Leaders Are Not Born But Made--It Begins Here!!
~ Written on Jun 16, 2003. 1 out of 4 users found this review helpful.

It's an easy read and can be applied immediately to you situation. The book brings the basics of leadership traits and principles to the reader similar to the military leadership books I've read in the USMC. So many times have I held jobs where a manager, although excellent in managing projects, through some lack of sensitity or judgement created an uproar that cause moral to fall and people to become resentful and leave. There are many stories in the press of managers and CEOs restricting "bathroom breaks", playing favorites, freezing wages and laying off employees while taking huge "bonuses" like American Airlines and ENRON. What's present here is basic but essential information for anyone in a leadership roll whether at work, church functions, or managing a family trip.
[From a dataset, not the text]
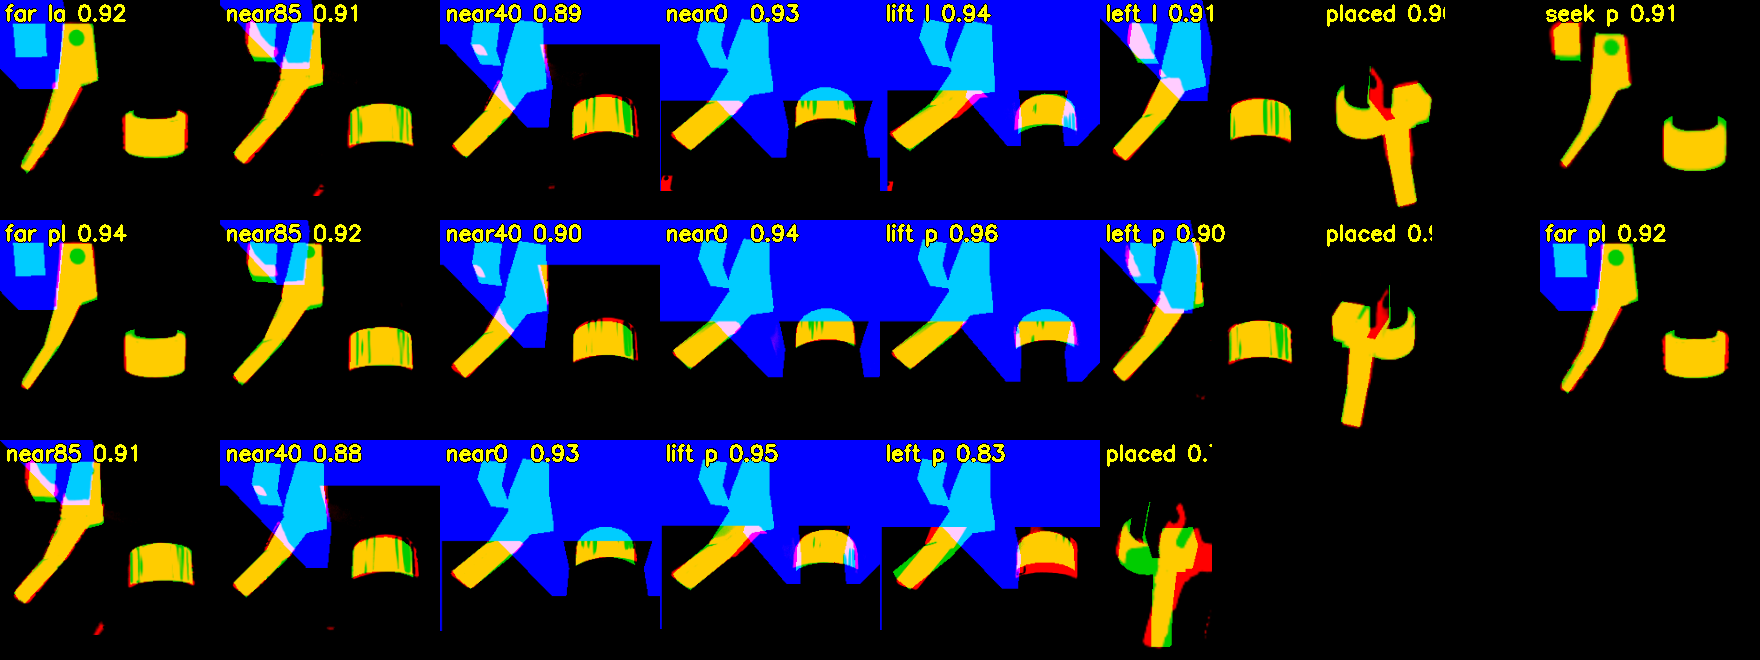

This should be required reading for everyone BEFORE you find yourself in a situation as leader. The boss could be out for a whole month tommorrow. Can you keep the team working smoothly while the boss is out or is it party time?

Leadship for the Dumb
~ Written on Apr 22, 2002. 19 out of 37 users found this review helpful.

This is a remarkably barren book, perhaps the worst I have ever read. The author considers the epitome of leadership to be a left wing american-football-quarterback save-the-whale ban-the-bomb activist. If you are not athletic nor overly sentimental with the obsessions of nanny-state socialism you will find this book patronozing and offensive.

It is also without content - the discourse within being bluff, baffle, waffle, twaddle and blag. There is no inspiration or insight to be gleaned, not even to the degree of a crude platitude.

A better book for leadership is Henry V with its lessons in luminous articulation and its ideal of the noble spirit. It doesnt pretend to have the breadth of Leadership for Dummies, but then what use is an ocean of salt water when you are begging for a cup of tea. ;oD

Leadership for Dummies
~ Written on Mar 28, 2000. 24 out of 27 users found this review helpful.

Having just completed a "Leadership" MBA program at at local University, I was pleased to find this "Dummies" book.

The book introduces many different aspects leadership, in a interesting manner, similar to all of the other "Dummies" series.

The book tells us what it takes to be a leader, the leadership process, the art of leadership, vision and team building.

at 358 pages the book provides an good understanding of what it takes to be a leader, and how we can develop our own skills to develop into effective leaders.

The book was exteremely effective in reinforcing the same leadership principles discussed in my MBA program...but for those of you who don't want to spend the $5K on an MBA leadershiop course..thsi book will get you there!

Strong recommendation...does that mean I am a Dummy?